After installing feh and unclutter as detailed on Adam Franco's page about making digital frames and modifying the broken parts of the script (don't turn xinit into a background process, it dies; make sure a correct .xserverrc is included in whatever your init script considers HOME; feh expects an intelligent version of wget and segfaults with the crippled version in DSL; turn off the screen saver with xset s off), I added my own contribution of simple HTTP-based protocol for slideshows. The architecture does rely on rendezvous points, like where to get the initial list of available slideshows, but it works.

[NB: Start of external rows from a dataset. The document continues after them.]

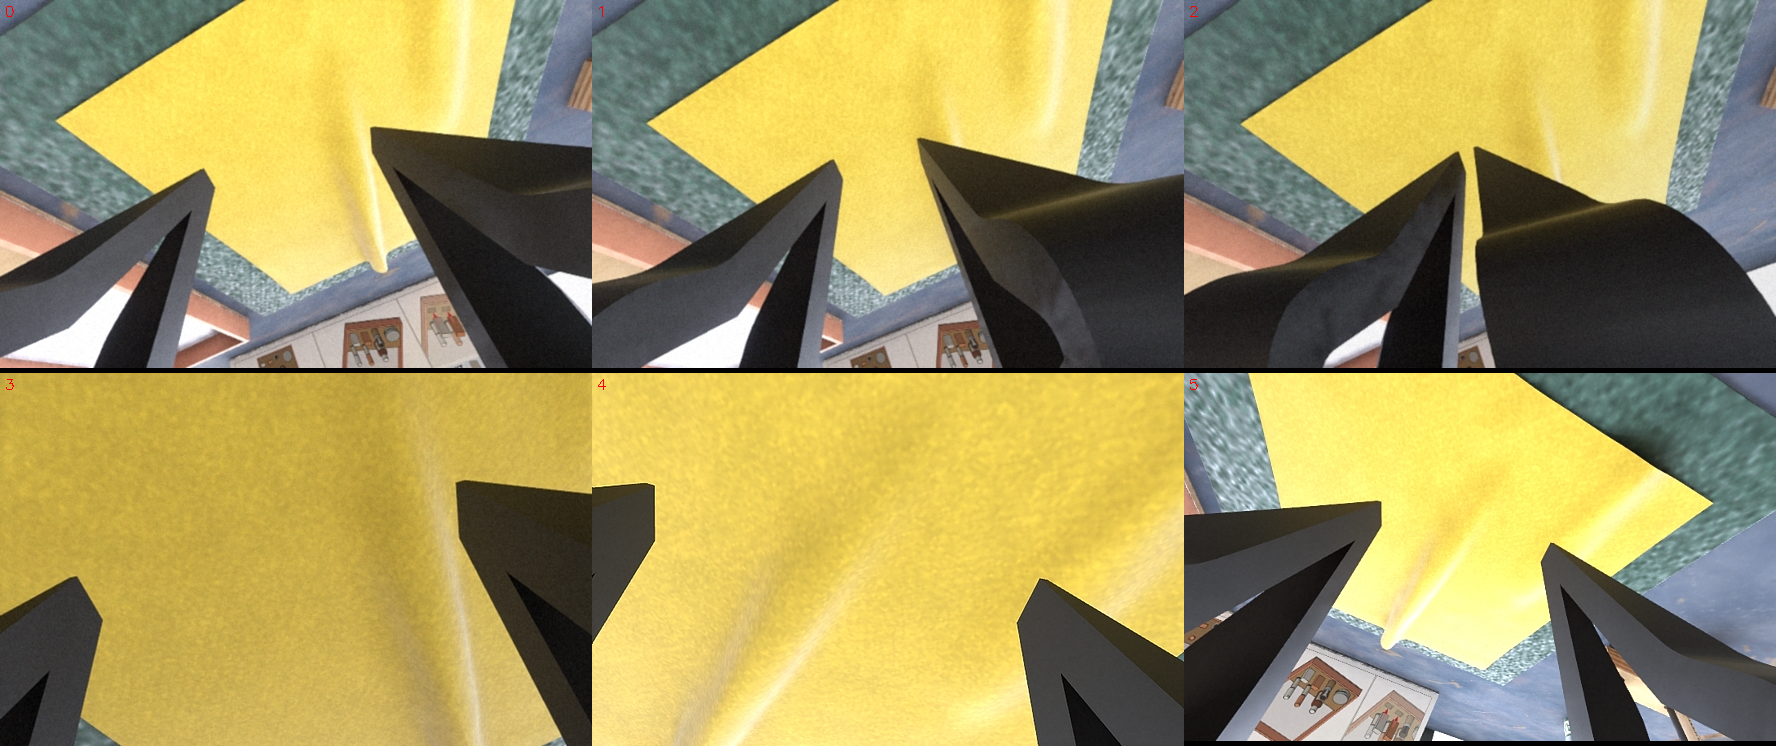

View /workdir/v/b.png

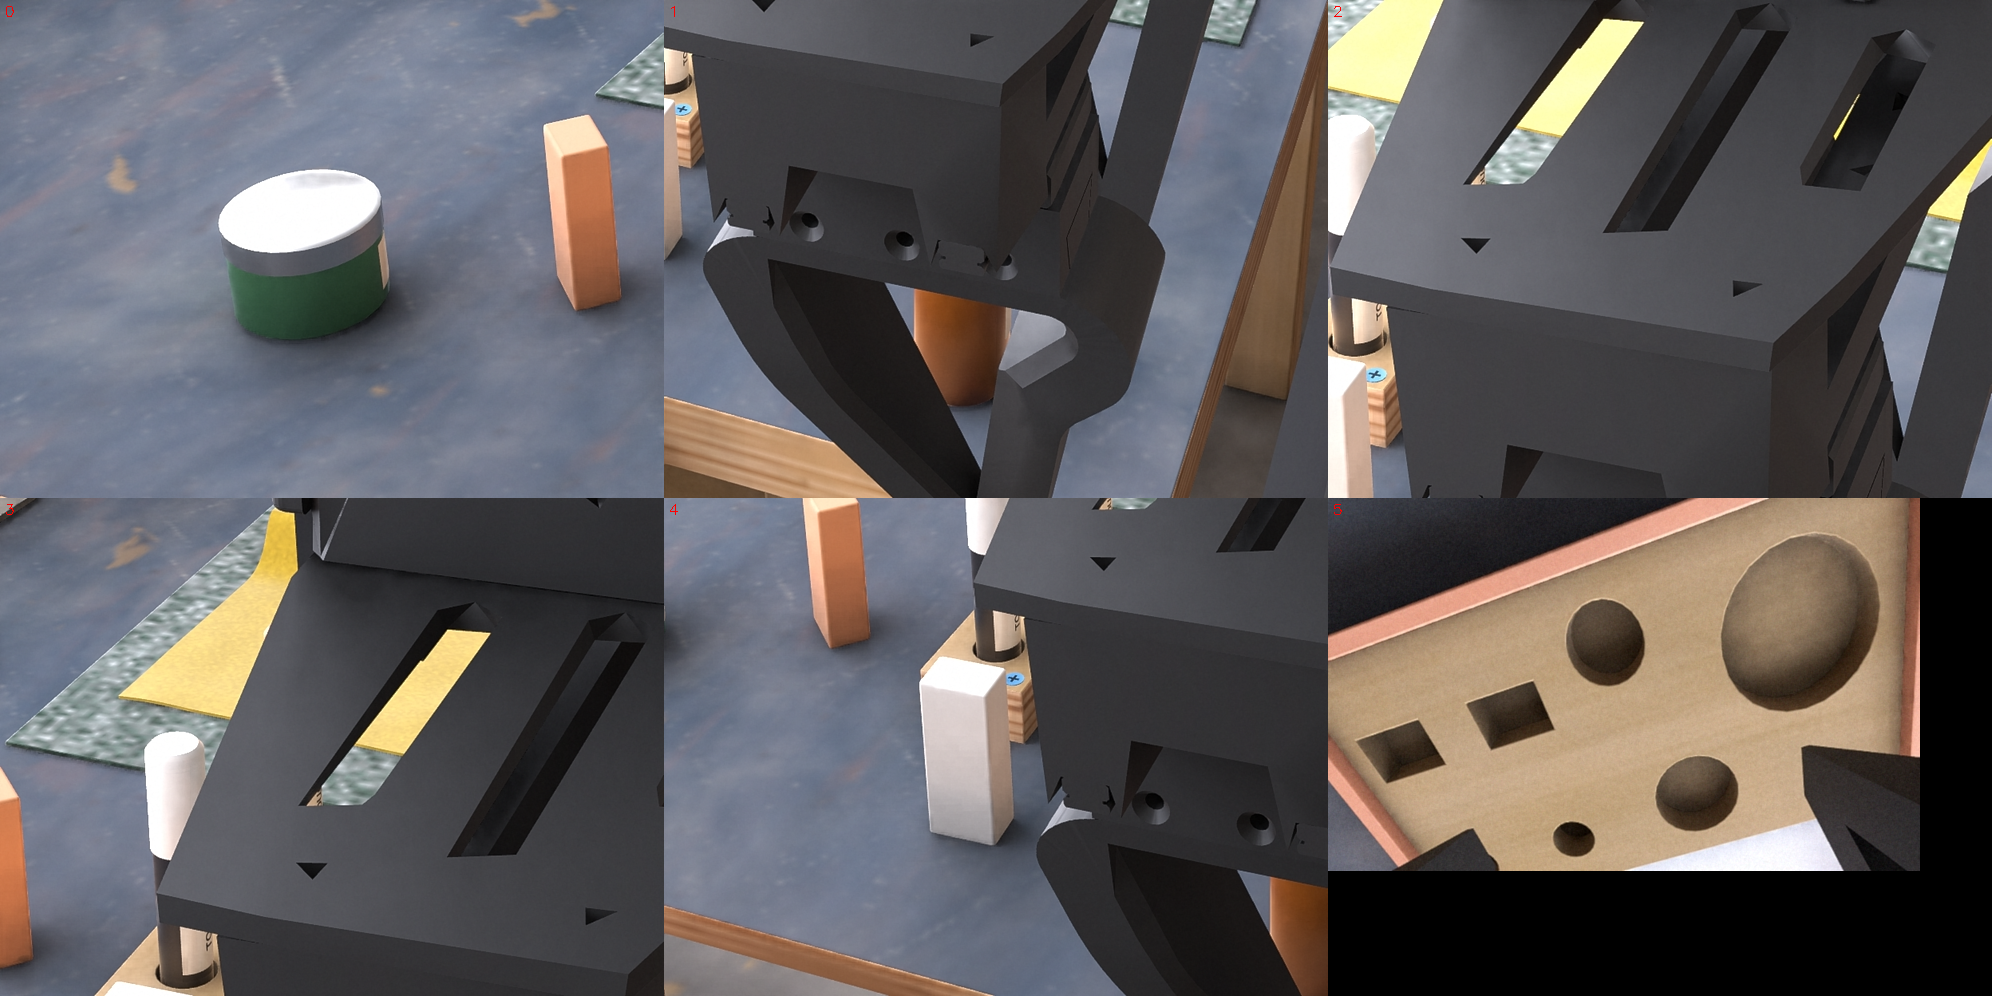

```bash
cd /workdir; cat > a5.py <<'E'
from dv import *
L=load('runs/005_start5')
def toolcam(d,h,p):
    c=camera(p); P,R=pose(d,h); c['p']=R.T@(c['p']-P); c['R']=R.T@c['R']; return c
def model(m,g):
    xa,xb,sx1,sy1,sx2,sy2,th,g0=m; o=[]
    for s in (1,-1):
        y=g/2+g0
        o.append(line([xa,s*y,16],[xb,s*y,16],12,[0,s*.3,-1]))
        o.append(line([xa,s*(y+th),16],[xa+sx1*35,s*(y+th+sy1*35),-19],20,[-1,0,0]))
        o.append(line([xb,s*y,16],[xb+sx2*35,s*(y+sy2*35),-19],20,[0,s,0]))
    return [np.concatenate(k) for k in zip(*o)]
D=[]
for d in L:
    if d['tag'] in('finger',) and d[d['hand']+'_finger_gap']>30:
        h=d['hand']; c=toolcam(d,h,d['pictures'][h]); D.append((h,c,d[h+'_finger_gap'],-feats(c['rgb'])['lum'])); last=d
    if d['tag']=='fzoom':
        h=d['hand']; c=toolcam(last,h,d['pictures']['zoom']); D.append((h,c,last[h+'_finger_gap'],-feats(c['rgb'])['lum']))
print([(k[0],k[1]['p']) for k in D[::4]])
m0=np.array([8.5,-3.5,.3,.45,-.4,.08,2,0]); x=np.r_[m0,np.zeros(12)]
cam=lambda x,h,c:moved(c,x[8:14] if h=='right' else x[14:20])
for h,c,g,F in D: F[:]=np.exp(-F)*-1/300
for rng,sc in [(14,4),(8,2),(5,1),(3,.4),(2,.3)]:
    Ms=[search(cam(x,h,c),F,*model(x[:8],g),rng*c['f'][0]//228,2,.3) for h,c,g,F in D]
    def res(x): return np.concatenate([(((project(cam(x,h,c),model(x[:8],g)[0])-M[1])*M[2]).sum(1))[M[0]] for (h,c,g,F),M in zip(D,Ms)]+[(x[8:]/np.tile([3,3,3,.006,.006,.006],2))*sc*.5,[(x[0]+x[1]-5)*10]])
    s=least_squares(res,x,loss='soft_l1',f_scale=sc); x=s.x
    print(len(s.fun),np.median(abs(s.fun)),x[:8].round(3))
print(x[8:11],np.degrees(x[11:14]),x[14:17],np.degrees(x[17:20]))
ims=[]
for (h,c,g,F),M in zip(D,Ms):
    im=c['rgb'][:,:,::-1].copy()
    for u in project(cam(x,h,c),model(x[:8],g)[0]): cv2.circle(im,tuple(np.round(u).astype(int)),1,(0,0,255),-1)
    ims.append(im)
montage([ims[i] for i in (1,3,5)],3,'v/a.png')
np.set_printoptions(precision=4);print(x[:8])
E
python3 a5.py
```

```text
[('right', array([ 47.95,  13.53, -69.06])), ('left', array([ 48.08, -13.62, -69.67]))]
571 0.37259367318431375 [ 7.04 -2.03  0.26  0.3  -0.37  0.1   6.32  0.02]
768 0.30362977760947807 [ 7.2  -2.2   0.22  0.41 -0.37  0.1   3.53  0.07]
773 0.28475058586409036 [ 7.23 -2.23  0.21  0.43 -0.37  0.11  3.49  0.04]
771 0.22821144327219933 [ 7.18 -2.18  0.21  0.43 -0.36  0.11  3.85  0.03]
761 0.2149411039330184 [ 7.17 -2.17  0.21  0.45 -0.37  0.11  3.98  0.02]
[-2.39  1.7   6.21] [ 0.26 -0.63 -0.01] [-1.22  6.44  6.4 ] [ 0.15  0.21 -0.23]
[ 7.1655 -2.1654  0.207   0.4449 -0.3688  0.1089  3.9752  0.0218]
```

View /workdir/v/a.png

I need to make a few fixes that became evident after running on a read-only operating system, and I'll need to find a batch operation that both fixes the aspect ratio of all the photos I bundled into the CD to be 4:3 and changes the brightness, contrast, and saturation so Mac-originating photos won't look so terribly flat and colorless in Linux. It's probably a gamma and cropping adjustment; I'll get to it eventually.

The major parts of this phase are over. On to the next phase, to find a shadowbox frame and continue the disassembly and reassembly process.